We know that a sensible central bank would eventually do something else to stop the whole thing rolling before aggregate planned nominal expenditure gets too big for consistency with the inflation or whatever target. Because there is a supply-side and Phillips Curve out there somewhere. If this process doesn't stop by itself, the central bank will make it stop. This is not a long run story. It won't explain long run increases in money or debt. And it is not a story about all growth in income, because it is perfectly possible to have income growth where planned and expected and actual expenditure and income are all the same. It's a demand-side story of the transition from one growth path to another, where expectations may be false during that transition.

We are talking about a Hayekian process in which individuals' plans and expectations are mutually inconsistent in aggregate. We are talking about a disequilibrium process in which people's plans and expectations get revised in the light of the surprises that occur because of that mutual inconsistency. We are talking about what Old Keynesians talk about when they zig-zag slowly to the equilibrium point in the Keynesian Cross diagram. We are talking about what monetarists talk about when they talk about the hot potato process where the actual stock of money is greater than the quantity of money demanded.

I have blogged about this before. And again before that.

154 comments

  1. Nick Rowe's avatar

    TMF: No. I used leverage when I got a mortgage to buy my house, but I am not a bank.
    I don’t think that Bill Mitchell would say that the theory of loanable funds assumes a 100% capital requirement. If he did, he was wrong.

  2. Too Much Fed's avatar

    Here is a post by Bill Mitchell on loanable funds. See Q1.
    http://bilbo.economicoutlook.net/blog/?p=11022
    What do you think of it about loanable funds?

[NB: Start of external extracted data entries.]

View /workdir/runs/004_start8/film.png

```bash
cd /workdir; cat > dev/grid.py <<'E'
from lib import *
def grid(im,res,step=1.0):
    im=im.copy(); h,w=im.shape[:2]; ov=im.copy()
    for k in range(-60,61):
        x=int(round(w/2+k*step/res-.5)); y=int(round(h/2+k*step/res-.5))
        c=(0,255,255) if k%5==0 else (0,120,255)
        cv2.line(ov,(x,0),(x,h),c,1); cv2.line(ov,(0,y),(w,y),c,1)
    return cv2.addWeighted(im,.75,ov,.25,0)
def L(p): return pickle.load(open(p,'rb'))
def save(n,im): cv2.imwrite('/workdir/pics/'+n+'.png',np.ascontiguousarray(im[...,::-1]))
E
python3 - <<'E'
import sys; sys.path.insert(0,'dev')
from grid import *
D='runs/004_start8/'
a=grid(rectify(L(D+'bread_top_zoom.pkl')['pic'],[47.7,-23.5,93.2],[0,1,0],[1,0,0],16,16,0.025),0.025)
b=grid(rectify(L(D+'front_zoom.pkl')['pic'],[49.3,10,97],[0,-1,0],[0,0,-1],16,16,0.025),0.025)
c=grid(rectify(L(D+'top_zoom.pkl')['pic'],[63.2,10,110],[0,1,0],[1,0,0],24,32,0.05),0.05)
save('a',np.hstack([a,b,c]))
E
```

  3. Too Much Fed's avatar

    Here is another post by Bill Mitchell on loanable funds. See Q1.
    http://bilbo.economicoutlook.net/blog/?p=21711

  4. Too Much Fed's avatar

    Nick said: “I used leverage when I got a mortgage to buy my house, but I am not a bank.”
    Let’s keep going with that. Nick wants to buy a house for $100,000. He saves $10,000 for a 10% down payment. He needs to borrow $90,000. I save $9,000. Nick will fail to buy the house for $100,000 if he borrows directly from me.
    Instead, I start a new bank with $9,000 so that the equity of the new bank is $9,000. Assuming a 10% capital requirement for mortgages, Nick can now borrow $90,000 from the new bank.
    How should that difference be described? Is there such a thing as “money” leverage?